How unhealthy is it to still think about one that friendzoned you seven and a half years ago? Because that's how fucked up I am. I can rationalize it in my mind, know logical reasons why I'm better off not wasting my time with the bitch, who obviously isn't who I thought she was. I'm not even single now (though fixing that took a long while). But this one still hurts years later. Perhaps because it hurts more to be told you're not good enough by someone you thought of as a friend than it does to get told you're not good enough by a stranger. Especially when the reason given is so meaningless and obviously bullshit. I've had former friends tell me to fuck off, but they're straight with me and tell me why they think I'm an asshole. This one wouldn't. This one kept trying to keep a facade of niceness by saying there was no particular reason I wasn't good enough. It's the fact that I don't know that gets me.
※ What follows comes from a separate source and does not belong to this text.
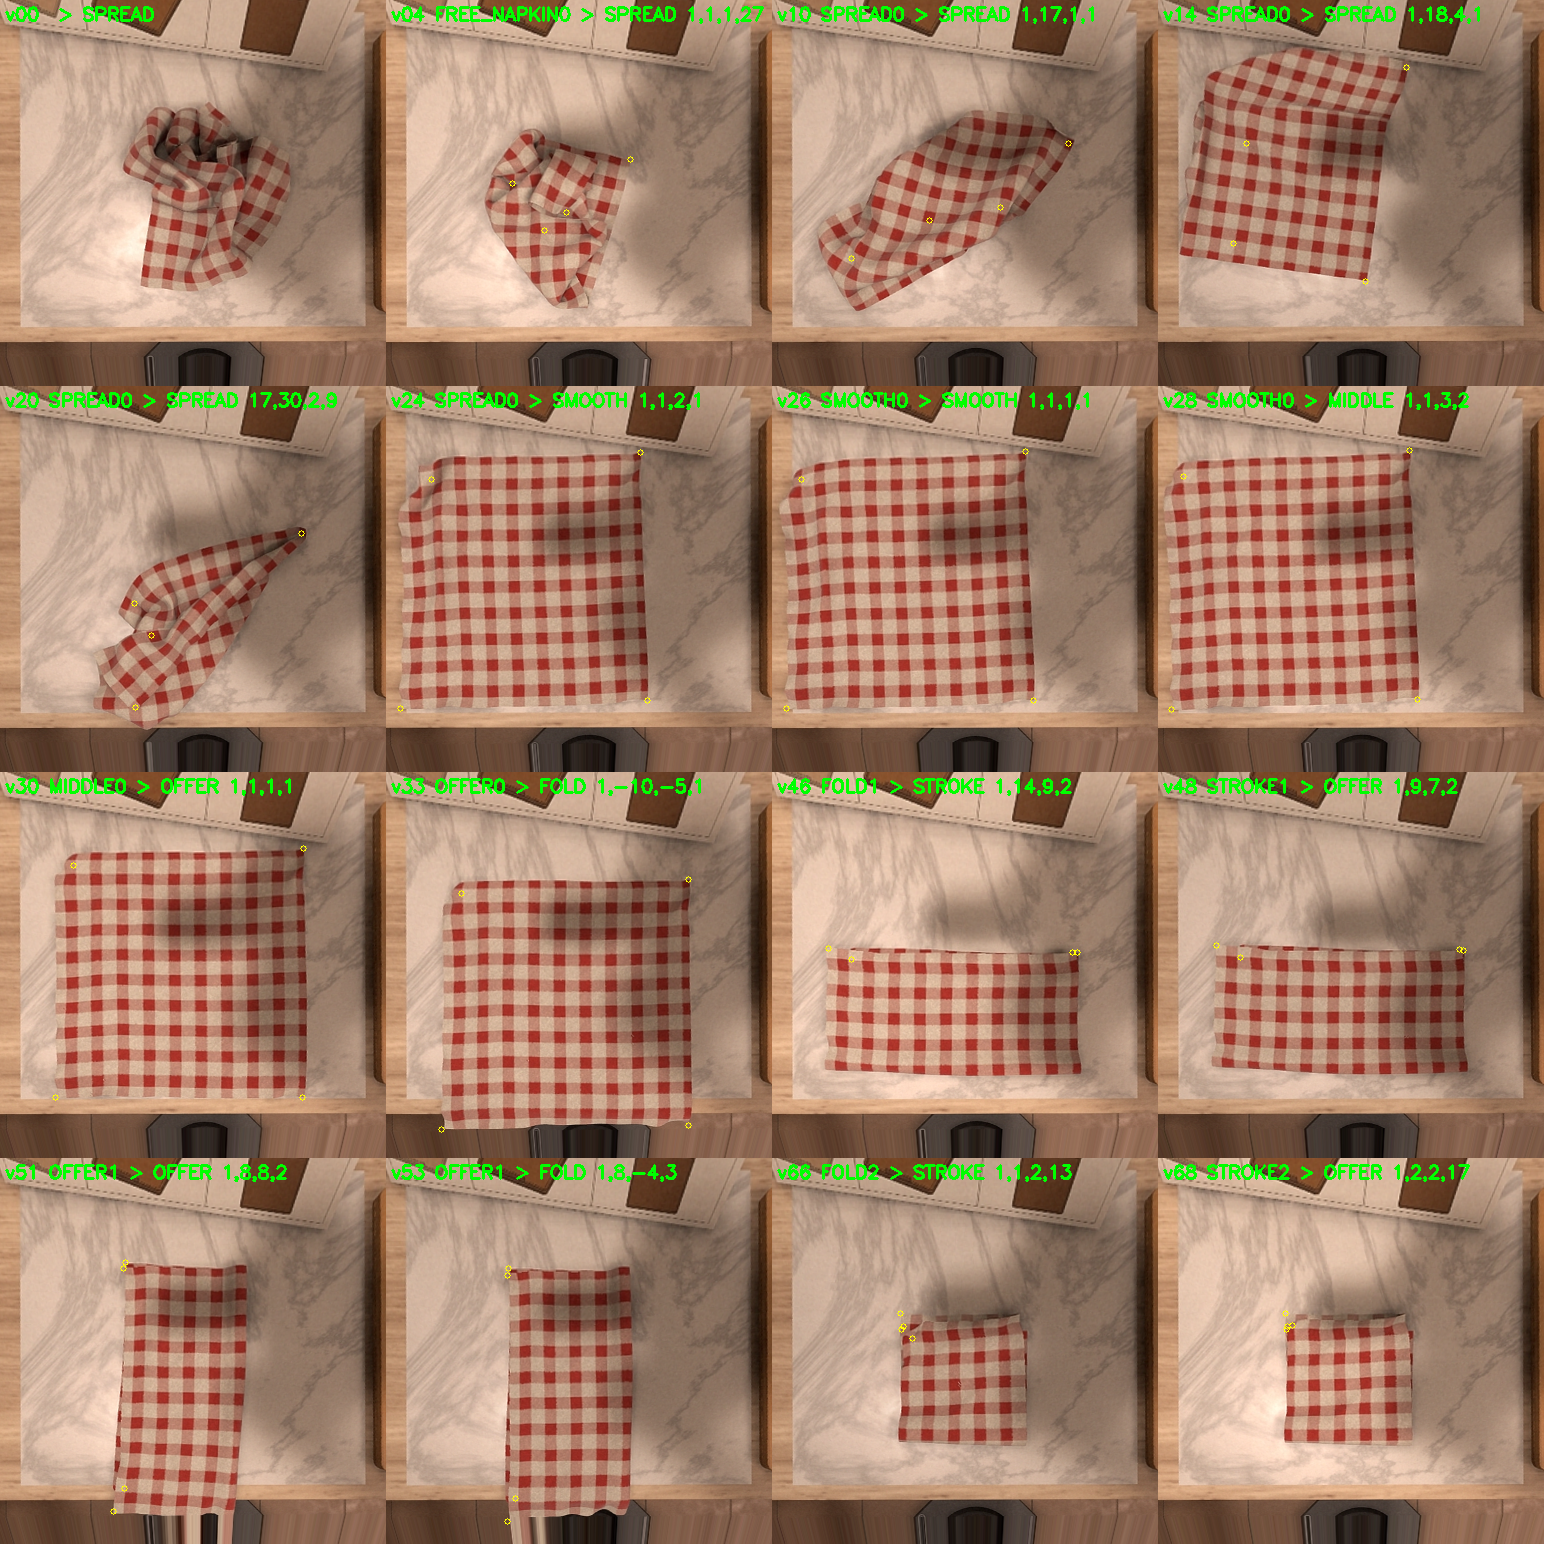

Anyone ever see that episode of Recess where this one kid just doesn't like TJ and TJ obsesses over why? I suppose that's it. And Gordie was right, TJ was a fucking tool, so I don't want to be like him.
I mean the obvious way to fix this is accept that I'm ugly and move on, since that seems like the most obvious reason, but I'd still prefer being told straight.
I wish I had something to post here. I wish I could still give enough of a fuck to go off on some retarded flight of fancy and write some bullshit that sounds good but means nothing. But I am dead inside. There is nothing more I can scrape together to describe the sky queen. Even when I was arguing with myself I could come up with some pithy phrase to keep things going for years. For years and years and years I talked about her. There is nothing left in me. I talked with her friends. I talked with her family. I even once called Blockbuster Video CRAAAAWLEEEEEEEEEEEE ROAD and hung up. I can't even remember the names of most of the players. I can't remember which of the ones I remember were my sockpuppets. All I remember is that for a good part of ten years I loved you Olivia. Not the you you, but my image of you. You were alway 15 and perfect forever. Now you are old, broken, bitter, and very likely not attractive. It's funny you know. Even now as I profess to not care a still have a little day dream where I shave you from yourself and all your bad decisions. I know that would never happen. You are too jewy and will always fuck your own shit up and blame the men around you. Still I can have that day dream. After all there is no cracky, only the collective dream we have all been blessed enough to share. Well this was fun. This is the first time I have thought about you in two years.
YOU
ARE
UGLY
Thanks for the effort but I didn't mean being told by you, faggot.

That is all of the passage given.